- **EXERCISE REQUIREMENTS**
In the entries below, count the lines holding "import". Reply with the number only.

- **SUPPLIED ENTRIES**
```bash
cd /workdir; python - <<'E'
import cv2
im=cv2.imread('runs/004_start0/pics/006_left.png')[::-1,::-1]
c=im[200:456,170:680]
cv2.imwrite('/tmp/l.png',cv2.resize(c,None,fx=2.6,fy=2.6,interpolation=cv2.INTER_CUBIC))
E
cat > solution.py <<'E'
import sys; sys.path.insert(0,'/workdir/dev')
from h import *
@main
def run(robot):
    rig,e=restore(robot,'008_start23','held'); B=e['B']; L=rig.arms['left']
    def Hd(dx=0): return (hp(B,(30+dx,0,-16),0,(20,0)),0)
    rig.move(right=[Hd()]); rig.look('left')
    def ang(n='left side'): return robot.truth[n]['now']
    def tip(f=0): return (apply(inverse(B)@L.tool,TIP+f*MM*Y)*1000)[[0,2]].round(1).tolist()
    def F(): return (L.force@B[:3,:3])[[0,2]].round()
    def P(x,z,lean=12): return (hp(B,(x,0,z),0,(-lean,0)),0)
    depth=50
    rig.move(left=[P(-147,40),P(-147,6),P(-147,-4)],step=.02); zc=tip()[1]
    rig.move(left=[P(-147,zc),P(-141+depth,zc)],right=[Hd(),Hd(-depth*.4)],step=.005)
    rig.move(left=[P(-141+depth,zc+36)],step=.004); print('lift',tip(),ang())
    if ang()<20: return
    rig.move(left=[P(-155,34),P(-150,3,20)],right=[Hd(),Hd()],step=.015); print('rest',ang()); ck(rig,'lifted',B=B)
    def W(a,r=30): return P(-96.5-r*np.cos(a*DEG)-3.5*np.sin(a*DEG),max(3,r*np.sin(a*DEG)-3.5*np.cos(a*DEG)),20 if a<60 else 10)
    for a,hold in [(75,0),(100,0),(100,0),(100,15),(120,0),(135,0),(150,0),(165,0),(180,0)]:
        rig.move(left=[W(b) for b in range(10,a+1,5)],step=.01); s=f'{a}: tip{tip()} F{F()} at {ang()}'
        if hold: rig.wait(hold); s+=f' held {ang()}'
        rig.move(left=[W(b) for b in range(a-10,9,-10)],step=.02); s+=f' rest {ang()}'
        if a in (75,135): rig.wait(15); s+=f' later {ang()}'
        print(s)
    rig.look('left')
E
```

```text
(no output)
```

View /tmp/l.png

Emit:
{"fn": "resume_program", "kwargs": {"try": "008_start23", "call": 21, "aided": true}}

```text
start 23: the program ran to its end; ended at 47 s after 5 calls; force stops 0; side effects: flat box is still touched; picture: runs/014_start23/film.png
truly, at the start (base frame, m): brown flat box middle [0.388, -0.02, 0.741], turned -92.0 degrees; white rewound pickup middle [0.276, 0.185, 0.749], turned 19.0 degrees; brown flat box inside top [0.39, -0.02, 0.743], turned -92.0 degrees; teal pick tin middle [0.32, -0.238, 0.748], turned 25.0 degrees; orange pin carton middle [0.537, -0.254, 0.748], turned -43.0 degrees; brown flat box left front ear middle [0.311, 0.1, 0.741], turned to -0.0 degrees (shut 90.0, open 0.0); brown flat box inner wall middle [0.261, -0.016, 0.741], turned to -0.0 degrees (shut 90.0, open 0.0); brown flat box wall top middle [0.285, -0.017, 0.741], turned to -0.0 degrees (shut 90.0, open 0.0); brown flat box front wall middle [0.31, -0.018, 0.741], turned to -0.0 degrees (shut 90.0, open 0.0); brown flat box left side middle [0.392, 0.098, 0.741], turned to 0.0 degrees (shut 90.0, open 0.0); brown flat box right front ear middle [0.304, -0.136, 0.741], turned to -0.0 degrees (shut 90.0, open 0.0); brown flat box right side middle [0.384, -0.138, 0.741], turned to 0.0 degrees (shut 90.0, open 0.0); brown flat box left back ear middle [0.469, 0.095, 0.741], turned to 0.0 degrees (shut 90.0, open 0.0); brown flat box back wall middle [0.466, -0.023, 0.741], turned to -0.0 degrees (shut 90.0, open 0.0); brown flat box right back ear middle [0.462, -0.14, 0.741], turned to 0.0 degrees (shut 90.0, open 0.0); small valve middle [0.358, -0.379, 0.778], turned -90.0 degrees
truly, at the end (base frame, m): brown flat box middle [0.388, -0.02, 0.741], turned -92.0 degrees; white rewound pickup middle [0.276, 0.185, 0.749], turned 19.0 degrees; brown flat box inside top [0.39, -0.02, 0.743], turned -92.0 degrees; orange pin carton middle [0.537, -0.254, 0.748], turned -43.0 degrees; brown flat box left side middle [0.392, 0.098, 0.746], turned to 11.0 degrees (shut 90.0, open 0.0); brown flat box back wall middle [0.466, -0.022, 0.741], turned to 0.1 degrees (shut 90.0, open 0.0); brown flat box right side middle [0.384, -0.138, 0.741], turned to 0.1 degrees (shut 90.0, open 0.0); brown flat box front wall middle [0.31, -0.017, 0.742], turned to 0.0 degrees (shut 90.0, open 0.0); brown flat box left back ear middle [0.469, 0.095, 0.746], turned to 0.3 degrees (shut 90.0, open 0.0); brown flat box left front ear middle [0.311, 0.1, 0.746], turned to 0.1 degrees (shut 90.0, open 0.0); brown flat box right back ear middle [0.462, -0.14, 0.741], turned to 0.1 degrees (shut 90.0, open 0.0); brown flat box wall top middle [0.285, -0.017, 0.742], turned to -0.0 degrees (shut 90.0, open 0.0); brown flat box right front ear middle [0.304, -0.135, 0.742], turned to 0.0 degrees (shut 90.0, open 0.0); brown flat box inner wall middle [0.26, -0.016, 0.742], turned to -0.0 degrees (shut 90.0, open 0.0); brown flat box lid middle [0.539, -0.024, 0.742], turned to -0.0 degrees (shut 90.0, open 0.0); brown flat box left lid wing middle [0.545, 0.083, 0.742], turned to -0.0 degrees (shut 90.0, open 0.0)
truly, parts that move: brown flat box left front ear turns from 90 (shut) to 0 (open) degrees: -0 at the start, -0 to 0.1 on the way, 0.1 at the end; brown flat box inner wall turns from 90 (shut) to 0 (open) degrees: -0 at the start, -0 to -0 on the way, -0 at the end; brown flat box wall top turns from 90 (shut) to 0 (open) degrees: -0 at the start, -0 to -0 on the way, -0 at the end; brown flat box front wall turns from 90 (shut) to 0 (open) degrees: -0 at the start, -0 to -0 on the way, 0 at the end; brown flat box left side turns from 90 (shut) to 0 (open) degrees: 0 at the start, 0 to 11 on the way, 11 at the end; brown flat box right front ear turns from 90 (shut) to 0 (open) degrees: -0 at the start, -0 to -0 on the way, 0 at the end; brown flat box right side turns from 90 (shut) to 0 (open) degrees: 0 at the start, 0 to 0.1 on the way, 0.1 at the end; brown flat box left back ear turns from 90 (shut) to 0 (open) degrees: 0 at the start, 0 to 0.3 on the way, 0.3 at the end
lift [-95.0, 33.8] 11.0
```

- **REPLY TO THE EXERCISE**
3